Assuming a third quarter closing, CrossCountry would deliver a total cash value of around $12.45 to $12.68 per share to all TWO stockholders. The announcement follows the Two Harbor Board of Directors on Wednesday rejecting UWM’s offer of $12.50 per share.

The new dividend offering represents “real, binding cash value on an accelerated path to closing, compared to UWM Holding Corporation’s highly uncertain, non-binding proposal that lacks sufficient committed financing to fund the full purchase price,” CrossCountry said. 

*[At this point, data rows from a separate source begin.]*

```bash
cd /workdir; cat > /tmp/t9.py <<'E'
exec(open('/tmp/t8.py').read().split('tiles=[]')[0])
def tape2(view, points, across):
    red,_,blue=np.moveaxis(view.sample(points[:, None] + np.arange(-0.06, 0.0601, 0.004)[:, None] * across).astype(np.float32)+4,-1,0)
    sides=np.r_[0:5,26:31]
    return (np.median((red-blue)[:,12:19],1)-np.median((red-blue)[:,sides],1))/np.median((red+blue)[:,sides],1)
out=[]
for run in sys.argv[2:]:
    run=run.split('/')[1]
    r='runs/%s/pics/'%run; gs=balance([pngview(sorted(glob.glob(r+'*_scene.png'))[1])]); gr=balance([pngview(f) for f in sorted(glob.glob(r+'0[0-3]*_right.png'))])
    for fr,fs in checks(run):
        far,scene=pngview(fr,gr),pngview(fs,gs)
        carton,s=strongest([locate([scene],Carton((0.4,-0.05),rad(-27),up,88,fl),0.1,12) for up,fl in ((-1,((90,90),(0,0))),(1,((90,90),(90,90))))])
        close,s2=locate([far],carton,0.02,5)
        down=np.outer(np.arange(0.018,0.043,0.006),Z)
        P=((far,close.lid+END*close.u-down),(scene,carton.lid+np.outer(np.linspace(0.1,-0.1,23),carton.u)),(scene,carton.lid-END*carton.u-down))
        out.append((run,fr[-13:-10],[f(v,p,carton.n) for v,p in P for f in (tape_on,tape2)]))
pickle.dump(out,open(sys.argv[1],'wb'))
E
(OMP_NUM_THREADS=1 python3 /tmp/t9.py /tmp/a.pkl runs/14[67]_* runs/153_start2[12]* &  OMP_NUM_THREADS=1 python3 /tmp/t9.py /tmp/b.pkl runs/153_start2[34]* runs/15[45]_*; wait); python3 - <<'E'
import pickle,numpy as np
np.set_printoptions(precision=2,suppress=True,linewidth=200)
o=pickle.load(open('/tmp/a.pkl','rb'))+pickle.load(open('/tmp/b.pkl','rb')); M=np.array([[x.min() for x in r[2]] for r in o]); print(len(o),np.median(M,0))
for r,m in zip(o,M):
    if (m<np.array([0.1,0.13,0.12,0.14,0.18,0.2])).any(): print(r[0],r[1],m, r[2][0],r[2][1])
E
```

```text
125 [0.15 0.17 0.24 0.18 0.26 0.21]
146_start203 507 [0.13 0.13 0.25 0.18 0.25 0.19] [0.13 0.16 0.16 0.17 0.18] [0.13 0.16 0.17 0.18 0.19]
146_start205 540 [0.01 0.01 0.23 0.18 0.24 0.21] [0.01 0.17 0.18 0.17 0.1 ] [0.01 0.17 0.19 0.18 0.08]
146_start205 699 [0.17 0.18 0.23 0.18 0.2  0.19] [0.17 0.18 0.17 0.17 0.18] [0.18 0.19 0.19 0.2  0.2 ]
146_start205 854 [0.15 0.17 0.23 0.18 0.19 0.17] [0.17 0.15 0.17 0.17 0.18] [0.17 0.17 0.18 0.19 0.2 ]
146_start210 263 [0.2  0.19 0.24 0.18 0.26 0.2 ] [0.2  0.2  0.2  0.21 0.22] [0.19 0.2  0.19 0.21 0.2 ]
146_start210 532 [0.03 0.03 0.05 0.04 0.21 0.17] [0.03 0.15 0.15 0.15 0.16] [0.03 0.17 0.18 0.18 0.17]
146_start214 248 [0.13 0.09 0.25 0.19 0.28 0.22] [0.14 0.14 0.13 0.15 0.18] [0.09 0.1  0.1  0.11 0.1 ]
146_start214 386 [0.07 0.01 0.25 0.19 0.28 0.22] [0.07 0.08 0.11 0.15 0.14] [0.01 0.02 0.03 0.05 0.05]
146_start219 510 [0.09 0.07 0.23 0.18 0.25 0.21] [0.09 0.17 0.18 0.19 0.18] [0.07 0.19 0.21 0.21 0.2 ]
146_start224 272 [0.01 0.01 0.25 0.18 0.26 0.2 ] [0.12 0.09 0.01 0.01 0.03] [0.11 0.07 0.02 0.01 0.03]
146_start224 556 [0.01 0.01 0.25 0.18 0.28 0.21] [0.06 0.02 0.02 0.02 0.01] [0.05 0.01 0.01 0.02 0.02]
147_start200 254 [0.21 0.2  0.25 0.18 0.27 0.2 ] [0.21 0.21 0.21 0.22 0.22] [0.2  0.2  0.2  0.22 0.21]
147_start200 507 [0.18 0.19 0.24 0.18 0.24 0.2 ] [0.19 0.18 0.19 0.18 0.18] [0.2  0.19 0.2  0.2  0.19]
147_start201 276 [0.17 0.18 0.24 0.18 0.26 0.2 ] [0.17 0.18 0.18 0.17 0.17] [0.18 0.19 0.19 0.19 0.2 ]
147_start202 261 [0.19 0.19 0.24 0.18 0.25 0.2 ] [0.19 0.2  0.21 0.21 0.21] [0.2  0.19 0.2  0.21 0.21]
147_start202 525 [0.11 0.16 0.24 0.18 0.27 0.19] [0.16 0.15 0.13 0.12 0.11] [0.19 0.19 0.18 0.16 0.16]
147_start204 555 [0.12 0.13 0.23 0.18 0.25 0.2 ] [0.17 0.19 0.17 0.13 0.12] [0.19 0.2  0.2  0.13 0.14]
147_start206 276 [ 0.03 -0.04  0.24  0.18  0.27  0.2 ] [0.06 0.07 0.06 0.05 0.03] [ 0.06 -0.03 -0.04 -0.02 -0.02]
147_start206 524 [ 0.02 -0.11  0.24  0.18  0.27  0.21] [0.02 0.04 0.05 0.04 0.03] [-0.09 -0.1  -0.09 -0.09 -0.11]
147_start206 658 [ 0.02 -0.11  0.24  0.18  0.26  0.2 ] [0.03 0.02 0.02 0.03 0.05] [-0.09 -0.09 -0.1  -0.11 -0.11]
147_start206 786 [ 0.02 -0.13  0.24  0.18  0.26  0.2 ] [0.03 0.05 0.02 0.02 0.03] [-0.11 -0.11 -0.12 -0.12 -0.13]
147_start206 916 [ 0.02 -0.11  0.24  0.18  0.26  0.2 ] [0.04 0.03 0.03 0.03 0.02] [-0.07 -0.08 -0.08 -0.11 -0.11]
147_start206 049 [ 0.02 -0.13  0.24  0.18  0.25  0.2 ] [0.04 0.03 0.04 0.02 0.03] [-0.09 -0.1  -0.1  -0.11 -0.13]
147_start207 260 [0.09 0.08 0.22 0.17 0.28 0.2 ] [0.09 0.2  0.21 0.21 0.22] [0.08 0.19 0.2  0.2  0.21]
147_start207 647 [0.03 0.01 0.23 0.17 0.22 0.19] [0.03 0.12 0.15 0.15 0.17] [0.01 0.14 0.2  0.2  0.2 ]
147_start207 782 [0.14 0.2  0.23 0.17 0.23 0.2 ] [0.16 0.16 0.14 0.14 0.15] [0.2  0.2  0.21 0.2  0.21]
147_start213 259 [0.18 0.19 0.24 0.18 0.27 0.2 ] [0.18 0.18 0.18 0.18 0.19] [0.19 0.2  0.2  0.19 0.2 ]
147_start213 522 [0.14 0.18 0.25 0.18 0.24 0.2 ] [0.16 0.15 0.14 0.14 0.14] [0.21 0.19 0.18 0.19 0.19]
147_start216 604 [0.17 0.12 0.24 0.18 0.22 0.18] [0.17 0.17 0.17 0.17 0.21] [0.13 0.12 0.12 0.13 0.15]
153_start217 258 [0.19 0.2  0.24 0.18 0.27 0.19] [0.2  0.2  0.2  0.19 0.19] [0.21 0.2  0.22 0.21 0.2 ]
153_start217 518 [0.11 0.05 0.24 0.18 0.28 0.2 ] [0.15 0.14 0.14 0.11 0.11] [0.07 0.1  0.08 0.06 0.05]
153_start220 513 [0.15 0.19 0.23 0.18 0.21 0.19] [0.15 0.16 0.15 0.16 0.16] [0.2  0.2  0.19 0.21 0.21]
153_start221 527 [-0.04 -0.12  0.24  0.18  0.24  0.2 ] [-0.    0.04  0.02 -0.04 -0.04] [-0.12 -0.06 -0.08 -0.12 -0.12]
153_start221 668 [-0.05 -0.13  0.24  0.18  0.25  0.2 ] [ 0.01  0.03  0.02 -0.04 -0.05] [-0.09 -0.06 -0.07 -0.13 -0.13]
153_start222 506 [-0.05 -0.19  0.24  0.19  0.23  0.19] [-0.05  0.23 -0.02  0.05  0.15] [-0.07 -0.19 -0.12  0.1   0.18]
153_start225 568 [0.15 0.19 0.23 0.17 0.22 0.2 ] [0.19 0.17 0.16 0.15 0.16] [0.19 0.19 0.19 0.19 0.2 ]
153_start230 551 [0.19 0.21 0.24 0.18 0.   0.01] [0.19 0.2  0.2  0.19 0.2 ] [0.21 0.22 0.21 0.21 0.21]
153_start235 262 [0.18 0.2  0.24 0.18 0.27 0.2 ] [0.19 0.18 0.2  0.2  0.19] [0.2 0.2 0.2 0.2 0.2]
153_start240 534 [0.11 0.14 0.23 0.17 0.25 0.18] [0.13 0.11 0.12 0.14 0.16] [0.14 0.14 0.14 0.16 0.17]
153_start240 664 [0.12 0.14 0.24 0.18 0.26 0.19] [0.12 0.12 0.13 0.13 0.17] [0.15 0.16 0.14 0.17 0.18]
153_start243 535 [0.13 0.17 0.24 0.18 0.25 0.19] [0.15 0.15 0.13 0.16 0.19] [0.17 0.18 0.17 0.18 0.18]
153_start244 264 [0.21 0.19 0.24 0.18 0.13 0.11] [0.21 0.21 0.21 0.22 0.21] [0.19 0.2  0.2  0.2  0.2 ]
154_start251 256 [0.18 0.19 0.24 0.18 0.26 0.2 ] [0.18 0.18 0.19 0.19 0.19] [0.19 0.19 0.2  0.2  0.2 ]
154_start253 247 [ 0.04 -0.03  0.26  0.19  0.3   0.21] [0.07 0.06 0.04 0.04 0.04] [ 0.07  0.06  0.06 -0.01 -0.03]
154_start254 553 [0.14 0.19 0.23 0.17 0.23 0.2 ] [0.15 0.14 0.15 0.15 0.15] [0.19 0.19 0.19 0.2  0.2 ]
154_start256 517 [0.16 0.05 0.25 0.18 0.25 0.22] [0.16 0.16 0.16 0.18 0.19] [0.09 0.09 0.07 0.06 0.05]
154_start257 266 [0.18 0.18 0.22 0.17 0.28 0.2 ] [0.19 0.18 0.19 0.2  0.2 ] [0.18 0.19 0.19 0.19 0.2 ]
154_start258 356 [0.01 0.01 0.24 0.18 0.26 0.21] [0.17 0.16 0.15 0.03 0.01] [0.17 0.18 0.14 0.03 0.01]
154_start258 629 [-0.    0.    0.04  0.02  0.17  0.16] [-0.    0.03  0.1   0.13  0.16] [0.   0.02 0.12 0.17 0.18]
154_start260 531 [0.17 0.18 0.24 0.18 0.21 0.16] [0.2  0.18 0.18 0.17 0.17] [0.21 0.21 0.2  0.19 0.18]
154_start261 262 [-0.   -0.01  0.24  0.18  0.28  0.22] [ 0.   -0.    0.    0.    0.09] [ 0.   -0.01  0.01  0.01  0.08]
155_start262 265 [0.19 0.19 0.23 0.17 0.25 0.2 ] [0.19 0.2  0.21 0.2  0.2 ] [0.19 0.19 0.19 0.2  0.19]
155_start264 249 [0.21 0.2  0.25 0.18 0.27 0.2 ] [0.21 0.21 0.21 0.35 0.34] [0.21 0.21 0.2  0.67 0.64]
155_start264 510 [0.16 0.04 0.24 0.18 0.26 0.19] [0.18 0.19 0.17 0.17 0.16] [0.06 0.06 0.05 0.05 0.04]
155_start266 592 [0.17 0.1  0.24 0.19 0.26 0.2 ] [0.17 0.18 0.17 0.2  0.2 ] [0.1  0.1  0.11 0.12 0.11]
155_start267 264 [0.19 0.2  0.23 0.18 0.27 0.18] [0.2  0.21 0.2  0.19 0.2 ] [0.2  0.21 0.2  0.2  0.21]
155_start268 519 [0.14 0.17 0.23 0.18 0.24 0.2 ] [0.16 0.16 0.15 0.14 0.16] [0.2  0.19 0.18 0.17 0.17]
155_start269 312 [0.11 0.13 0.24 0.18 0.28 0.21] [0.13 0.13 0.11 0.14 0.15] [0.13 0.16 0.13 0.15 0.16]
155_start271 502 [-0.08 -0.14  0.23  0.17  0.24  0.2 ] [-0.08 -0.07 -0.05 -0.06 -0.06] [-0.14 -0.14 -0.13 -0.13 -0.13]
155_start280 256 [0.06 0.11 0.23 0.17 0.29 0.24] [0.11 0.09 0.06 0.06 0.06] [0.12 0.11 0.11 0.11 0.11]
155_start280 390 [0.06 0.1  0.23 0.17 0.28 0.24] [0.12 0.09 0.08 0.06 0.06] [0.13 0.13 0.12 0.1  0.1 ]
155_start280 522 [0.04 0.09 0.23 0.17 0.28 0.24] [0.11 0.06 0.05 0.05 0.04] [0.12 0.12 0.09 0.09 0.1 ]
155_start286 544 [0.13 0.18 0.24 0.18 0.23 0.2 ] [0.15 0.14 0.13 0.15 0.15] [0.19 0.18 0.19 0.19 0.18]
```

UWM’s competing deal would also default non-electing TWO stockholders into UWM parent company stock “worth materially less,” the press release continued. 

Besides its cash offer, UWM hasn’t changed its proposal of 2.3328 UWM shares for each of Two Harbors. As of Thursday afternoon, UWM’s stock was trading at $3.06 per share, down five cents from the prior day’s closing price; TWO’s stock was trading at $12.58 per share, up six cents from market close Wednesday. 

The privately owned, Cleveland-based CrossCountry stepped into UWM’s pending deal for the servicer in March, and the megalenders have tussled for control of the servicer since then. Two Harbors has since rejected UWM’s advances, and questioned the wholesale leader’s motivations as it “has never bought MSR from anyone.”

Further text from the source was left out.